Why switch from register-based to stack-based EVM?

The stack-based model offered simpler implementation and better compatibility with existing cryptographic libraries, reducing complexity.

How did Ethash achieve ASIC resistance?

By binding mining speed to memory bandwidth (via DAG datasets) rather than raw hash power, leveling the playing field for consumer hardware.

What was the purpose of gas refunds?

Refunding unused gas incentivized efficient code execution and prevented resource wastage in partial transactions.

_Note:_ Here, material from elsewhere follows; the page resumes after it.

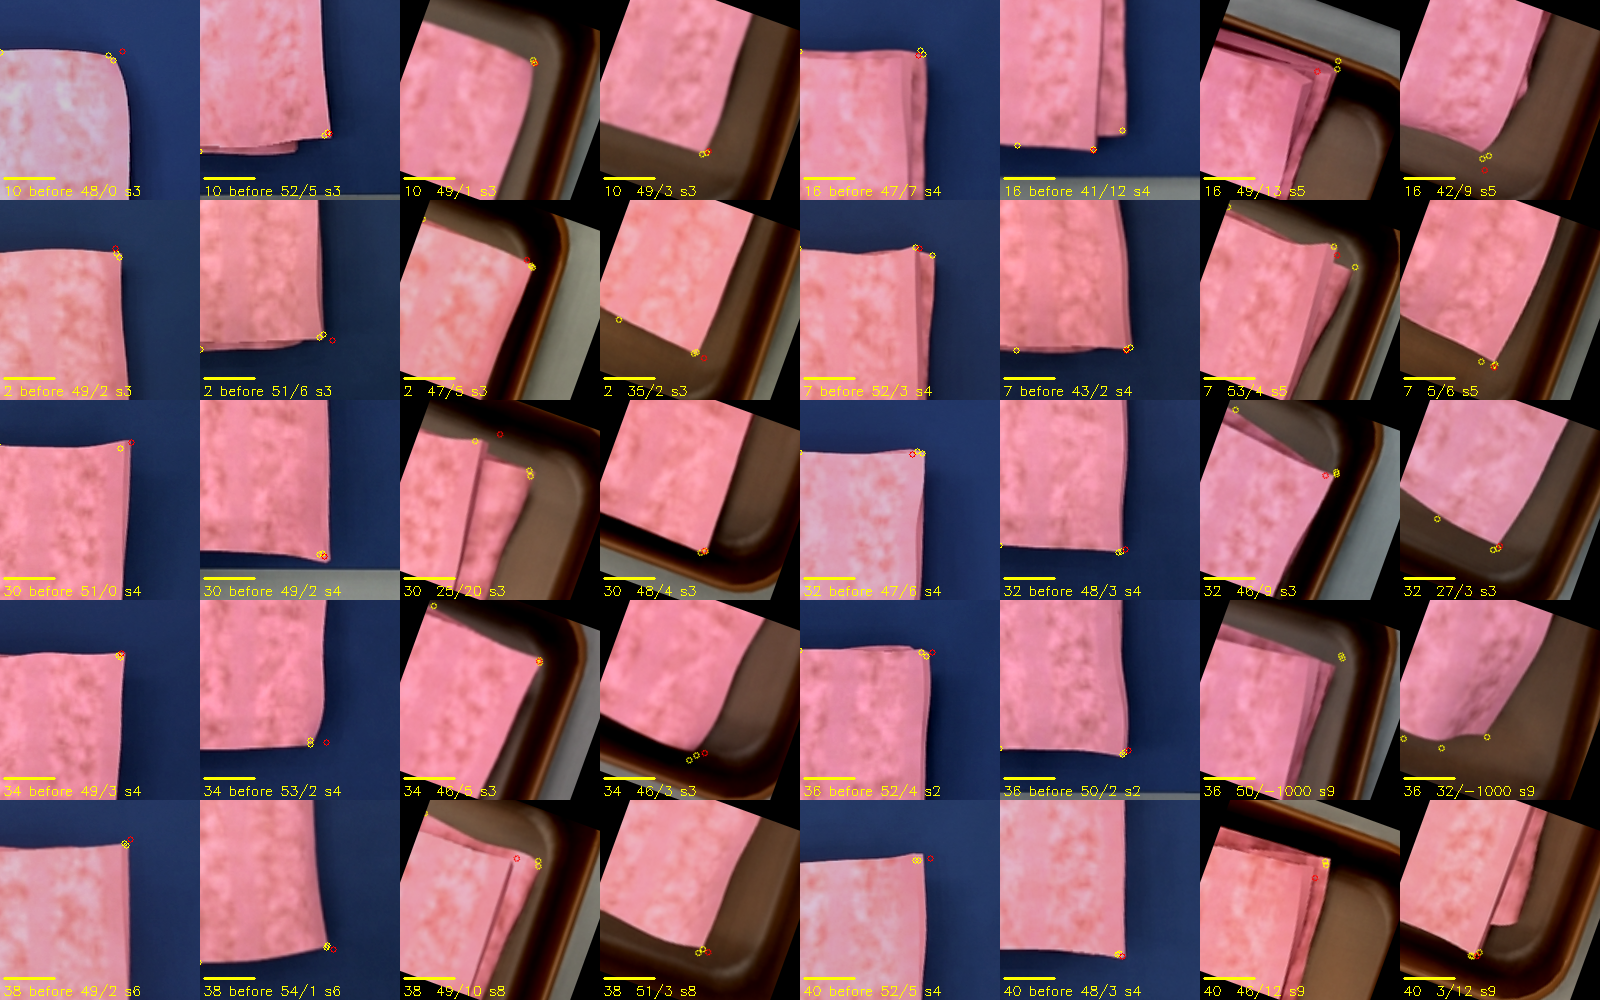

👉 Discover Ethereum’s latest upgrades


Conclusion: From Vision to Reality

Ethereum’s protocol evolved through collaborative refinement, balancing innovation with security. Its modular design—fueled by contributions from Vitalik, Gavin Wood, and global developers—laid the groundwork for Web3’s decentralized future. The lessons from Ethereum’s "prehistory" continue to shape blockchain scalability and adaptability today.